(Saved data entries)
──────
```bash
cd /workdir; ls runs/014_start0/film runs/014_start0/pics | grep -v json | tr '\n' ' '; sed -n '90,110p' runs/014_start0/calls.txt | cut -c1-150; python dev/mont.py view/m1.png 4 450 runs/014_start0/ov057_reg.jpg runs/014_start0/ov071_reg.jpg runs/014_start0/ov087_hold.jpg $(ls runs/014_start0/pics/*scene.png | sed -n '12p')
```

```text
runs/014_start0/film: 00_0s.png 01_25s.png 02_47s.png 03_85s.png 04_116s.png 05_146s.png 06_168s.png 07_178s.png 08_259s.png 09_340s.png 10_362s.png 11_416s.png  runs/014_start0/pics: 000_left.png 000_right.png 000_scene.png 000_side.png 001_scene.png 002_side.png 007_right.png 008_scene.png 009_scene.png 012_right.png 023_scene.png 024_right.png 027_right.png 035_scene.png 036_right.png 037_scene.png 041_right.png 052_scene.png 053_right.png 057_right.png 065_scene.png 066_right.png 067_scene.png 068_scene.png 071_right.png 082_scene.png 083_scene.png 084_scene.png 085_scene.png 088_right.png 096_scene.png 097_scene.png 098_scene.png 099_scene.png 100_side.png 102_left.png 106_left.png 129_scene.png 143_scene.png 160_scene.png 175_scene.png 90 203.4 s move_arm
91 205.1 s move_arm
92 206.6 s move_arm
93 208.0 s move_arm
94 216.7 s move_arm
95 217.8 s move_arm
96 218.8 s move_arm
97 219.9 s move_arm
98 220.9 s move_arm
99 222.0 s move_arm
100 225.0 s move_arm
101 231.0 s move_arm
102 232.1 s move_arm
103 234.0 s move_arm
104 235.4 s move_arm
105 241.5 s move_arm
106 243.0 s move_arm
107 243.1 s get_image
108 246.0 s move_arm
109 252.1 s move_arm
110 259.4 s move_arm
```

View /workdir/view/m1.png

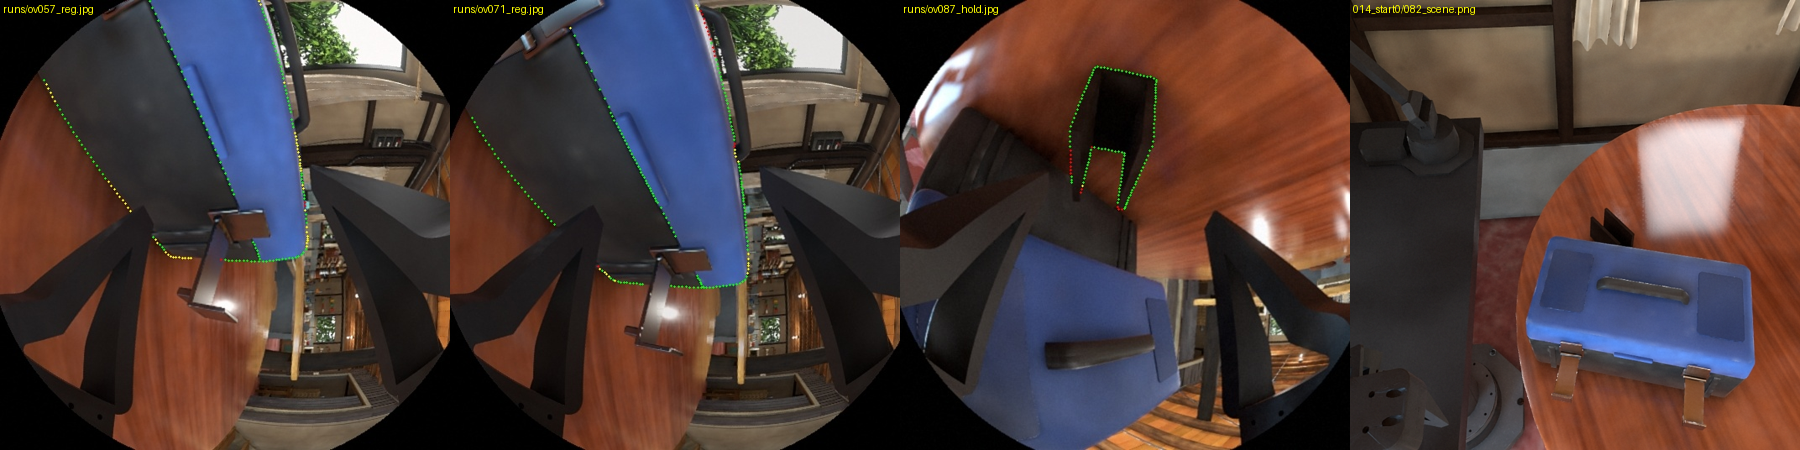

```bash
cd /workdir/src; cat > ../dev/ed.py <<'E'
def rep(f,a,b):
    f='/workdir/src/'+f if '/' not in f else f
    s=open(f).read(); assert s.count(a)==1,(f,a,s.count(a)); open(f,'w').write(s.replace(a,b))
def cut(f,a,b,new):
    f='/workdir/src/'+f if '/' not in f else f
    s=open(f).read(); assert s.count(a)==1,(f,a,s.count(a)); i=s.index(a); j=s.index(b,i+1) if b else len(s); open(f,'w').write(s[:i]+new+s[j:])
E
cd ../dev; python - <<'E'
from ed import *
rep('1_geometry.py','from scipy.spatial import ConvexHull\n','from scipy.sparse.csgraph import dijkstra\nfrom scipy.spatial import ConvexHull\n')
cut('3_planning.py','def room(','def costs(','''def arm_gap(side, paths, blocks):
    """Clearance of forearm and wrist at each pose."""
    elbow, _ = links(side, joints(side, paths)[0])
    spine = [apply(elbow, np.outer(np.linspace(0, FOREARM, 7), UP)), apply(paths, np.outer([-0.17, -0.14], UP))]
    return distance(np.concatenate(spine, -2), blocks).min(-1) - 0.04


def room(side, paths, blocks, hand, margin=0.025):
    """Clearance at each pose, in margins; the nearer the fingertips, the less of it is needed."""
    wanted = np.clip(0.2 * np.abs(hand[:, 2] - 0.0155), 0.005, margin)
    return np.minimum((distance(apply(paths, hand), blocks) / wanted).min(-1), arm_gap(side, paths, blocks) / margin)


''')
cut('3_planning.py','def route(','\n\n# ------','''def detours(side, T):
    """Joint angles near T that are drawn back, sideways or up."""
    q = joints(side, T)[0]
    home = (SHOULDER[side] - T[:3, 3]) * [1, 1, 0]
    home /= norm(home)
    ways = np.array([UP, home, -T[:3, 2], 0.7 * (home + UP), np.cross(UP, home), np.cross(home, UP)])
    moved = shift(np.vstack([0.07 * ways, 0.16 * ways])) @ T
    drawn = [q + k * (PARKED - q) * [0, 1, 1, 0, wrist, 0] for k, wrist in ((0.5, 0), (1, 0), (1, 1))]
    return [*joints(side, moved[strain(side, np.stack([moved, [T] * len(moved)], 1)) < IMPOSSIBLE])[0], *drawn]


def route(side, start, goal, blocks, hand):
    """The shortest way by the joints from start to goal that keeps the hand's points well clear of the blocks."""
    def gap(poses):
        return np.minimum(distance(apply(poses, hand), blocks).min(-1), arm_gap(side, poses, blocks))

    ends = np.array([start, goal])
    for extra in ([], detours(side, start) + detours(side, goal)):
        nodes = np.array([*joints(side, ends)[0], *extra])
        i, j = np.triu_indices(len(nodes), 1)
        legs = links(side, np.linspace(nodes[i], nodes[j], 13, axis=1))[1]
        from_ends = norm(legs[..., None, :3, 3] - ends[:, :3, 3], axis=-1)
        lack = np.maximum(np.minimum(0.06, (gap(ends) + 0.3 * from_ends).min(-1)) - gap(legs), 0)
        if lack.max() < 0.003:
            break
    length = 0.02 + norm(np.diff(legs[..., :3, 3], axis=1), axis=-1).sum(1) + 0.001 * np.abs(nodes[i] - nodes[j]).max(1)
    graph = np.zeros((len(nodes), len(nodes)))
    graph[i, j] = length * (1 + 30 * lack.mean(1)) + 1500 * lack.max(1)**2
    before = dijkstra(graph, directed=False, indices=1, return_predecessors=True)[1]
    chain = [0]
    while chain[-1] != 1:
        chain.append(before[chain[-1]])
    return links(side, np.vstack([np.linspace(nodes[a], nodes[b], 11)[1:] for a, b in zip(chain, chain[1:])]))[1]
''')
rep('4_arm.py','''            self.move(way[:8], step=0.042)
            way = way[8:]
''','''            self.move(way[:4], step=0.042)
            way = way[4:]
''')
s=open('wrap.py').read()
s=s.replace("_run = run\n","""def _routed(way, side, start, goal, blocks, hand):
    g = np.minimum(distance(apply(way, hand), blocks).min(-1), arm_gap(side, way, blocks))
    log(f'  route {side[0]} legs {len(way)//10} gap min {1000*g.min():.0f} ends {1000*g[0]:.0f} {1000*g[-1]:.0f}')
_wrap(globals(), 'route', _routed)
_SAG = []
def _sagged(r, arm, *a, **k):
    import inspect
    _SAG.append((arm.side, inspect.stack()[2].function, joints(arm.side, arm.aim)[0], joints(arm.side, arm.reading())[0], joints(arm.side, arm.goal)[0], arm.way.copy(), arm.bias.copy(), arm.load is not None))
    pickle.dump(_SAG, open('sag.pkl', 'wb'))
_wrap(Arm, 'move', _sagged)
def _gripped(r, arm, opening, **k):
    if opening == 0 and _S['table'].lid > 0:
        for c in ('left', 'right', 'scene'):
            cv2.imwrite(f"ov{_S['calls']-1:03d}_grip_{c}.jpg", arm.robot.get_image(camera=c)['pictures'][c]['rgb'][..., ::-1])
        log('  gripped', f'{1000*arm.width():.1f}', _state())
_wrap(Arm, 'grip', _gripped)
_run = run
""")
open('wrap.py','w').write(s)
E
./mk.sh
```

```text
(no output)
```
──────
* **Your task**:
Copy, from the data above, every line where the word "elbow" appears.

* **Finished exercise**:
    elbow, _ = links(side, joints(side, paths)[0])
    spine = [apply(elbow, np.outer(np.linspace(0, FOREARM, 7), UP)), apply(paths, np.outer([-0.17, -0.14], UP))]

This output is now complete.